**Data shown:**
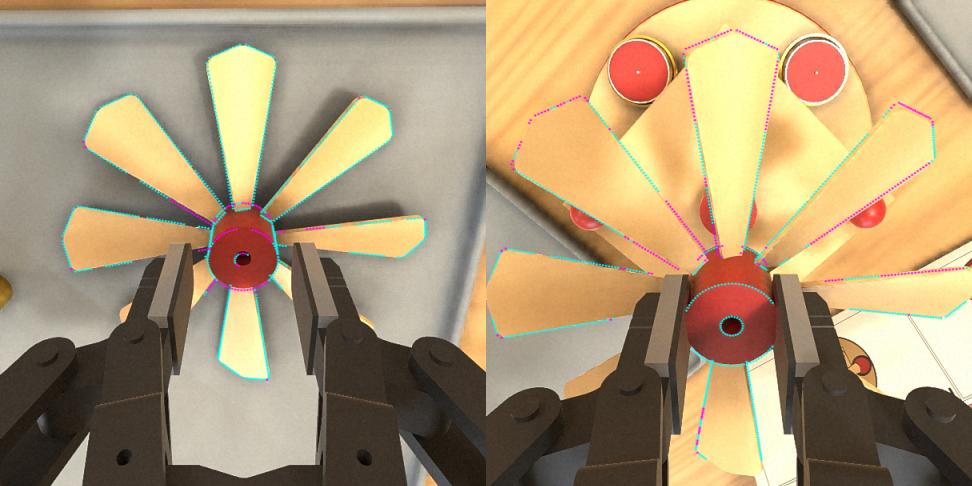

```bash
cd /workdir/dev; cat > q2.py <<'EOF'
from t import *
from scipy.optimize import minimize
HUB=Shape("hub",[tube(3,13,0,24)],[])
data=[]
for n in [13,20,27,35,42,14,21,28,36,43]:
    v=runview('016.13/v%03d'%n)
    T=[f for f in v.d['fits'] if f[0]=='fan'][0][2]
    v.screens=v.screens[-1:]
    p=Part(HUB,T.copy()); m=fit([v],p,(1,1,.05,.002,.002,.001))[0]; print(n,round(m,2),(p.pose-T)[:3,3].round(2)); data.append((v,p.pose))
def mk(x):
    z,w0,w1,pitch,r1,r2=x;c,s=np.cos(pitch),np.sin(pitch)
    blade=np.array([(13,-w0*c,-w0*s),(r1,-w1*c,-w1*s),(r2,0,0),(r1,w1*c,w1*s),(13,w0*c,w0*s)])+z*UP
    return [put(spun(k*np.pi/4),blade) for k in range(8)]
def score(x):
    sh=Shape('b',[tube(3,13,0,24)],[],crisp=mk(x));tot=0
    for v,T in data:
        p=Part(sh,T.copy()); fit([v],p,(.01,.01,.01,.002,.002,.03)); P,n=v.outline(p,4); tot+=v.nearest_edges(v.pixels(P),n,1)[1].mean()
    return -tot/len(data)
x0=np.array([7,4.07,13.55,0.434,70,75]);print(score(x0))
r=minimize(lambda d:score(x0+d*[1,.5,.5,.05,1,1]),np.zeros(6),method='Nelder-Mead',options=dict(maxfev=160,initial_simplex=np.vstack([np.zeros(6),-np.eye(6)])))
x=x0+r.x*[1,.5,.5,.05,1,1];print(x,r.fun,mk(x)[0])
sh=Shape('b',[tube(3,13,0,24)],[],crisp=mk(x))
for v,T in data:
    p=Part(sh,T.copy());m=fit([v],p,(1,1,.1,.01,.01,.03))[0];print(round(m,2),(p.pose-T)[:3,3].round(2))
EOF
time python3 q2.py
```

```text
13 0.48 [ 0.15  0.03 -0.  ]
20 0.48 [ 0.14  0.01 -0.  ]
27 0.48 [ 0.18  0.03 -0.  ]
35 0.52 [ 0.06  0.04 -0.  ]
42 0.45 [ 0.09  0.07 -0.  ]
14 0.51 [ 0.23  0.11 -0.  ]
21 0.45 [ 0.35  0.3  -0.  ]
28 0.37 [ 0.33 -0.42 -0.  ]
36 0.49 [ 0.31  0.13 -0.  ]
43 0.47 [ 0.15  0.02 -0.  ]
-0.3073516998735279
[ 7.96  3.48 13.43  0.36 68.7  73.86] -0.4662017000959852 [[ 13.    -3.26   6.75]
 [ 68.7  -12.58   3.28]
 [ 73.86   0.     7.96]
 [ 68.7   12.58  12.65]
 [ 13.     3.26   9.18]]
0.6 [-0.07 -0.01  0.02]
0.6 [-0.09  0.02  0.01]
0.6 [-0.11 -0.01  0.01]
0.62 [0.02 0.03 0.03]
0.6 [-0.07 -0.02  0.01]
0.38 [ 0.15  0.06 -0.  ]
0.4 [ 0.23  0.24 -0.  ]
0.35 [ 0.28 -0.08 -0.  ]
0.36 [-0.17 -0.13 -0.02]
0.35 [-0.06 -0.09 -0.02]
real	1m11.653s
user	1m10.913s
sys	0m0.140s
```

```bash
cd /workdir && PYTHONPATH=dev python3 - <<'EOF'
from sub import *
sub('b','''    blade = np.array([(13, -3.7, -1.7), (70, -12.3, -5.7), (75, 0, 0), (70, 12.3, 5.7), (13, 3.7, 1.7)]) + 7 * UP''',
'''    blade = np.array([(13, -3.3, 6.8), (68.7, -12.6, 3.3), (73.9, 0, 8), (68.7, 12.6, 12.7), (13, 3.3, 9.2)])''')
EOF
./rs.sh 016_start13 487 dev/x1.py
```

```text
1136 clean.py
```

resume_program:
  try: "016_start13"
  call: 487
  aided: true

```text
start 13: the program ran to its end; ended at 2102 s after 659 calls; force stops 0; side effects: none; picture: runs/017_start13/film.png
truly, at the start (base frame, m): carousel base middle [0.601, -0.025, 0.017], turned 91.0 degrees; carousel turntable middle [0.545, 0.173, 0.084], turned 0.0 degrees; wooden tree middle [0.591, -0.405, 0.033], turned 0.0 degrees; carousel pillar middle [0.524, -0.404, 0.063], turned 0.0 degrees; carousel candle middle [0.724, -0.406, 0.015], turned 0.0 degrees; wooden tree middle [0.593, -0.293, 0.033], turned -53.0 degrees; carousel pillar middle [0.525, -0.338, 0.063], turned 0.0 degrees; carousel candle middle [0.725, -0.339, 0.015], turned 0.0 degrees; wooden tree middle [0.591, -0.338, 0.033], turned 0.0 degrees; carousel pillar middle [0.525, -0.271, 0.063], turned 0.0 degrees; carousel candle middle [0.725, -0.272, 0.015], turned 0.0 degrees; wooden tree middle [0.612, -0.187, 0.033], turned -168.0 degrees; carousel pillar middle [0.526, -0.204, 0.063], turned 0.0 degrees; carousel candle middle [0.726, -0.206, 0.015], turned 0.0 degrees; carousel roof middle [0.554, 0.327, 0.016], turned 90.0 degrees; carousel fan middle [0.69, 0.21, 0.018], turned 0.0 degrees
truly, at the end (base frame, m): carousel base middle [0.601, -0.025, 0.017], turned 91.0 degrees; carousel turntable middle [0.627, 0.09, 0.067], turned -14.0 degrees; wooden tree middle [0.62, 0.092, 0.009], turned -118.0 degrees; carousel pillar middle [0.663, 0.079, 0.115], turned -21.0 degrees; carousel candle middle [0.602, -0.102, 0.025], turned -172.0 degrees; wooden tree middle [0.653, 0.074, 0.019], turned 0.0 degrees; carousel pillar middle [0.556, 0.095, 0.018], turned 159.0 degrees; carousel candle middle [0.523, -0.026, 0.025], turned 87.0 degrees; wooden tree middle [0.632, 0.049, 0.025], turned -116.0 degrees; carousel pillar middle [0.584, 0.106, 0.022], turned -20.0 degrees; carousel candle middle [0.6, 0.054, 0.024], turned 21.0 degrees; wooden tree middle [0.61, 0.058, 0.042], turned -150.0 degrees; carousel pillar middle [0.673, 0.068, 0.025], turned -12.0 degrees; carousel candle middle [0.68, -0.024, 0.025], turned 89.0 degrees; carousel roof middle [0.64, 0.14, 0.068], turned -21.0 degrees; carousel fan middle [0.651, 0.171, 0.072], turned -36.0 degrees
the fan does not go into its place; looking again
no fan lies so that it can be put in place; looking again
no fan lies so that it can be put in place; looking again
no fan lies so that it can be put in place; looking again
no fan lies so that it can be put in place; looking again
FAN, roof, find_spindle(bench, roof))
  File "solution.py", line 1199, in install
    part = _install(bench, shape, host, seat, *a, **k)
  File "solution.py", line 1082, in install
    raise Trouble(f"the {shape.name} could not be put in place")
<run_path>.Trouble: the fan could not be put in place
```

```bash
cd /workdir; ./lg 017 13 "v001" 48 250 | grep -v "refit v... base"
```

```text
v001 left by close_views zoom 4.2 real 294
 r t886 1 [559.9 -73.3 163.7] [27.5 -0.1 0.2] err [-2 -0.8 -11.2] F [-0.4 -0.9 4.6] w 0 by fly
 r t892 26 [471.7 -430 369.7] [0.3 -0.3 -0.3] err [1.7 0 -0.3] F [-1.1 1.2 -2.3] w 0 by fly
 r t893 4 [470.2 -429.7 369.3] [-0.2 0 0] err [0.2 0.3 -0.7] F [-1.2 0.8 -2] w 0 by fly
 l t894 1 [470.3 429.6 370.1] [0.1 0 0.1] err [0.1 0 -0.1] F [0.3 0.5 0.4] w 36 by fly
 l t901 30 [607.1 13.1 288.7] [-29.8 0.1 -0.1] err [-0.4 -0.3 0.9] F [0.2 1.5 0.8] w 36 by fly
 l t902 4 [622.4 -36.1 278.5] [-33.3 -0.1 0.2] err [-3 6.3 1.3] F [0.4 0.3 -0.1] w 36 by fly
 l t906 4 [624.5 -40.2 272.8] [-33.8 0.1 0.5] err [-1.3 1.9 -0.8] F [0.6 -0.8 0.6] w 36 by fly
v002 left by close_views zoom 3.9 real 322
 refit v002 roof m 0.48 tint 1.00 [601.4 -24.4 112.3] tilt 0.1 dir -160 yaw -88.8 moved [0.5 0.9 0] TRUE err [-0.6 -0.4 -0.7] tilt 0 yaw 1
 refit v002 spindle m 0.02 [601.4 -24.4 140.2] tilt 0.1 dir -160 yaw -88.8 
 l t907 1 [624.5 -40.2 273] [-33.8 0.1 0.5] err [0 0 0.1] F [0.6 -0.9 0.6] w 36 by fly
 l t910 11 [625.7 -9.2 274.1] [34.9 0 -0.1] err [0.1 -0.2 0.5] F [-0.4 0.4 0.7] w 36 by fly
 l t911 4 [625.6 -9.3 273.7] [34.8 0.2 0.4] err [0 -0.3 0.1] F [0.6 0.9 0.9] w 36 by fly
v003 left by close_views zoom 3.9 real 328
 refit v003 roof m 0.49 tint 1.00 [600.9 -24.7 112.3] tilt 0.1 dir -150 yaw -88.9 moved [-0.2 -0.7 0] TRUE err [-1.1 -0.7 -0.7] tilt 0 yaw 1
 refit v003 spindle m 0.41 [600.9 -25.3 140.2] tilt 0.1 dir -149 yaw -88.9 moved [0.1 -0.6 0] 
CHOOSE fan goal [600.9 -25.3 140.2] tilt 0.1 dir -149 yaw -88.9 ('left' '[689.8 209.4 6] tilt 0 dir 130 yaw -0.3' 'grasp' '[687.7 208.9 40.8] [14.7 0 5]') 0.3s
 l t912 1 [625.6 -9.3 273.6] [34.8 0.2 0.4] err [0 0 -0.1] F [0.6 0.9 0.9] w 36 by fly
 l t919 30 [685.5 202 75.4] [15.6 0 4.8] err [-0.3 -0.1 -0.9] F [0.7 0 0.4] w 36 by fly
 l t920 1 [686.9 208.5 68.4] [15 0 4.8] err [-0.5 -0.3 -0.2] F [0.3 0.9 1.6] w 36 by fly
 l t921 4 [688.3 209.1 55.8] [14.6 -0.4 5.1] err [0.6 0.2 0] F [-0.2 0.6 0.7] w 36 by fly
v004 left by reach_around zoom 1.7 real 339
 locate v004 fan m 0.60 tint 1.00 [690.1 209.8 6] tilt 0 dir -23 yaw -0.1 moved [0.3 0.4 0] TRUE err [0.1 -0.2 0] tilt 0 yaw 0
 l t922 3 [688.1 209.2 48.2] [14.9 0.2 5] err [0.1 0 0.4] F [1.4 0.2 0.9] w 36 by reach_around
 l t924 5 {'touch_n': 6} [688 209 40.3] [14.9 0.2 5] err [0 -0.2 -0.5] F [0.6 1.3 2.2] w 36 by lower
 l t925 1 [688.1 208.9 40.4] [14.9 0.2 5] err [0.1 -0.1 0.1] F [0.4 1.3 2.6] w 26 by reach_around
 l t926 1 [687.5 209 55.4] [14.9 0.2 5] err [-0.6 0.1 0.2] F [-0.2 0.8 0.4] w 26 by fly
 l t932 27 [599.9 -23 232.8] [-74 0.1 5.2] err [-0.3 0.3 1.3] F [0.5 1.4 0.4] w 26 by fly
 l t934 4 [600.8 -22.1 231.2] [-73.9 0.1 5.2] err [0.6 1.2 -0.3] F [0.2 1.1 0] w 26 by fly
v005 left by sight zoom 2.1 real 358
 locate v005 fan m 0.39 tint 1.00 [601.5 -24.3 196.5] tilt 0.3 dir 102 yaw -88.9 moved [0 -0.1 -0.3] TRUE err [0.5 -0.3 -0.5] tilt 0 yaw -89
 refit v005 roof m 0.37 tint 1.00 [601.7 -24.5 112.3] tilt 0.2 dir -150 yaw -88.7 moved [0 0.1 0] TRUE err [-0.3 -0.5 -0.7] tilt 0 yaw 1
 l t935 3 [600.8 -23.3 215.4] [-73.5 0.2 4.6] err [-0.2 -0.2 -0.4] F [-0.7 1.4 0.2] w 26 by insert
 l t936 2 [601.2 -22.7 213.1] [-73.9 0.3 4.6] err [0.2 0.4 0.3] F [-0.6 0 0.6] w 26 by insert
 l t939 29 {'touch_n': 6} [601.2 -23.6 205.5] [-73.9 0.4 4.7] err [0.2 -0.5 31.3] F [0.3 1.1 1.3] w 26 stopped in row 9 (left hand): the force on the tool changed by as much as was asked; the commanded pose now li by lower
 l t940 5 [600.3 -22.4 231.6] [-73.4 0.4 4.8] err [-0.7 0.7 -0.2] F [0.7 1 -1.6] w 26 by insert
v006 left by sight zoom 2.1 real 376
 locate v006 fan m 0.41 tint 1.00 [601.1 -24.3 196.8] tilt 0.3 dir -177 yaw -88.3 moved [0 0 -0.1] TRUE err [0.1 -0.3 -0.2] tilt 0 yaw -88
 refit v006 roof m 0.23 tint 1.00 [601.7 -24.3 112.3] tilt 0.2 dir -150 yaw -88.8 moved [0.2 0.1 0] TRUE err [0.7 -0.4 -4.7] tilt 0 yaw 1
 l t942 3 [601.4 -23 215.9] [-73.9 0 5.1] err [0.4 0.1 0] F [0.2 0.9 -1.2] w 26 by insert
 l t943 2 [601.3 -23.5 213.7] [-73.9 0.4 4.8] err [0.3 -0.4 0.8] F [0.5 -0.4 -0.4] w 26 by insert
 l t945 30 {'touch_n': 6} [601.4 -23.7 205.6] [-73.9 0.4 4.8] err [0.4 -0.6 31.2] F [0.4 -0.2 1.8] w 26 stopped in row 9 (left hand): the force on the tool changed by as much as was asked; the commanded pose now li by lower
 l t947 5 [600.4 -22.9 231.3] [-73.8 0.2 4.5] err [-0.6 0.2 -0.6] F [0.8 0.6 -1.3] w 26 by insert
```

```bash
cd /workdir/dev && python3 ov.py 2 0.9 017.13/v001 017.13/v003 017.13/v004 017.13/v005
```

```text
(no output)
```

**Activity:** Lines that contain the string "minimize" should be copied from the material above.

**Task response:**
from scipy.optimize import minimize
r=minimize(lambda d:score(x0+d*[1,.5,.5,.05,1,1]),np.zeros(6),method='Nelder-Mead',options=dict(maxfev=160,initial_simplex=np.vstack([np.zeros(6),-np.eye(6)])))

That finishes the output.